Dossier
L’aventure du Compagnonnage à travers les siècles
Ils s’adressent volontiers aux francs-maçons en termes de « bons cousins ». Ils ont leurs mythes, leurs figures tutélaires, leurs rites et règles. Depuis plusieurs siècles ils incarnent l’élite ouvrière dans différents corps de métiers. Qui sont les
Compagnons ?
Jacques Tornay
Les livres sur le Compagnonnage ne manquent
pas. On a beaucoup écrit à ce propos et si les
commentaires parfois se recoupent, souvent ils
divergent, donnant lieu à des versions multiples
entre autres sur les antécédents d’un mouvement
qui remonte à la plus haute antiquité. Nous
sommes là en effet dans le domaine de la
spéculation la plus subjective car depuis des
temps immémoriaux des associations de métiers se
sont constituées avec des objectifs sensiblement
similaires, soit l’amélioration permanente dans
les techniques du travail, la transmission des
connaissances, l’entraide entre gens de même
discipline et la défense des intérêts
corporatifs lorsque la situation l’exige.
L’excellence dans leurs réalisations est le but
poursuivi par les Compagnons à travers les
époques et les parties du monde où ils ont
oeuvré, prioritairement en Europe, laissant de
leur passage des marques encore clairement
identifiables aujourd’hui. En France seulement
on dénombrerait environ 9'000 signes
compagnonniques, sorte de signatures inscrites
dans la matière de constructions sacrées ou
profanes.
On ne peut reprocher à des auteurs de faire
vagabonder leur imagination alors que les
Compagnons eux-mêmes ont eu recours au fil des
âges à la fabulation, d’ailleurs fréquemment
empreinte d’une imagerie romantique non dénuée
d’intérêt. Jusqu’au XIVe siècle leur histoire
est floue, sujette à bien des cautions, mais peu
importe de savoir ce qui relève de la fantaisie
historique ou non, l’essentiel pour les
Compagnons a toujours été la chose construite,
fabriquée, l’ouvrage que l’on voit, touche, qui
sert aux hommes et est appelé à durer de manière
convaincante, portant le témoignage vivant d’une
besogne exécutée avec joie et foi.
Le lien de parenté
Nombre d’objectifs de nos cousins sont
semblables aux nôtres, d’abord le
perfectionnement continuel de soi, mis en avant
chez nous par le symbolisme de la Pierre brute.

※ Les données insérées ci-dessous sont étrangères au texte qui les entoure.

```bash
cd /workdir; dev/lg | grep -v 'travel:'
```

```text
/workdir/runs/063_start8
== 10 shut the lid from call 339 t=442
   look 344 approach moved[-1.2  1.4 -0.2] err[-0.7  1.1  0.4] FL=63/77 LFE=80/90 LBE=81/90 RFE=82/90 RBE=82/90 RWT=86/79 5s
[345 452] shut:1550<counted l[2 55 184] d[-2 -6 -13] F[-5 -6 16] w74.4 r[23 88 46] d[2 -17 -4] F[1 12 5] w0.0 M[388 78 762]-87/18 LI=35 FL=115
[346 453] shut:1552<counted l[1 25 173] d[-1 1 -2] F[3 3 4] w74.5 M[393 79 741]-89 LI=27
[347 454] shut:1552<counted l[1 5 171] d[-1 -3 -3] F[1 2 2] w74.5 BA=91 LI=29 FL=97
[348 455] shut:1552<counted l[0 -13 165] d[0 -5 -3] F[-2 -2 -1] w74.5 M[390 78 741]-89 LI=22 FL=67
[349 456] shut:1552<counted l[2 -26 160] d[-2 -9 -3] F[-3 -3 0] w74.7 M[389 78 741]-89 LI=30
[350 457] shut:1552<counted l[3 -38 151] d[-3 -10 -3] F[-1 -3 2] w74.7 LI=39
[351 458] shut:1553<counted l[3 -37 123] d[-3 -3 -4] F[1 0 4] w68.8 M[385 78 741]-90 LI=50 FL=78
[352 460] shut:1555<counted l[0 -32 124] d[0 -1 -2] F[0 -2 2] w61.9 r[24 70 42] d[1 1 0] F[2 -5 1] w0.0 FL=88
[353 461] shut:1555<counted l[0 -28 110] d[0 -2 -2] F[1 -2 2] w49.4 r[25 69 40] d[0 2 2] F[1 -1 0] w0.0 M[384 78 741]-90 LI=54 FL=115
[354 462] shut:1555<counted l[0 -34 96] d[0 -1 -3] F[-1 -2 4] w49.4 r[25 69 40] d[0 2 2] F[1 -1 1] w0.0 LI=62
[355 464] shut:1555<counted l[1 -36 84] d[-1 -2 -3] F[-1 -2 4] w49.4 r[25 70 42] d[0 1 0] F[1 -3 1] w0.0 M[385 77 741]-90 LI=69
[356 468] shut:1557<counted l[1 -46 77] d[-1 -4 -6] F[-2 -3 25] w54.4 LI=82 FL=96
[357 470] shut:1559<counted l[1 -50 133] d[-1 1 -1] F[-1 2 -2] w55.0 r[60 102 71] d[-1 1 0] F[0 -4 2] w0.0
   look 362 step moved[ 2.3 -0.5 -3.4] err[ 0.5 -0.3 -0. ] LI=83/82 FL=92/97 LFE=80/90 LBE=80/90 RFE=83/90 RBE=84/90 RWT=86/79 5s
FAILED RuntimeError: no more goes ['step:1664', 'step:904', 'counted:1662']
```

Eux et nous avons des références à d’anciens
usages, ajoutons une dimension spirituelle ou
morale à une praxis qui autrement ne serait que
gestes mécaniques sans feu ni lieu. Leur
croyance était longtemps chrétienne sans partage,
avant qu’elle ne se teinte de la pensée
humaniste des Lumières. D’autres similitudes
entre Compagnonnage et franc-maçonnerie existent
et ce n’est que logique dans le cadre d’une
filiation aussi indiscutable
que celle de l’opératif au spéculatif. Il est à
ce titre instructif de consulter les vieux
écrits régissant les divers degrés en vigueur
chez les bâtisseurs. Le manuscrit Cooke date de
1400- 1410, celui dit Regius lui est antérieur
de quelques années. Dans ce dernier on peut lire
en préambule à l’article premier :
« Le maître maçon doit être loyal, stable ; on
doit pouvoir se fier à lui, et jamais il ne le
regrettera. Il doit payer le compagnon selon le
prix des vivres, et payer sans tricher ce que
chacun d’eux aura mérité ». Le terme de maître
ne doit évidemment pas être pris ici dans un
sens maçonnique. Il est étonnant de constater
que la plupart des recommandations contenues
dans ces textes restent valables en 2014...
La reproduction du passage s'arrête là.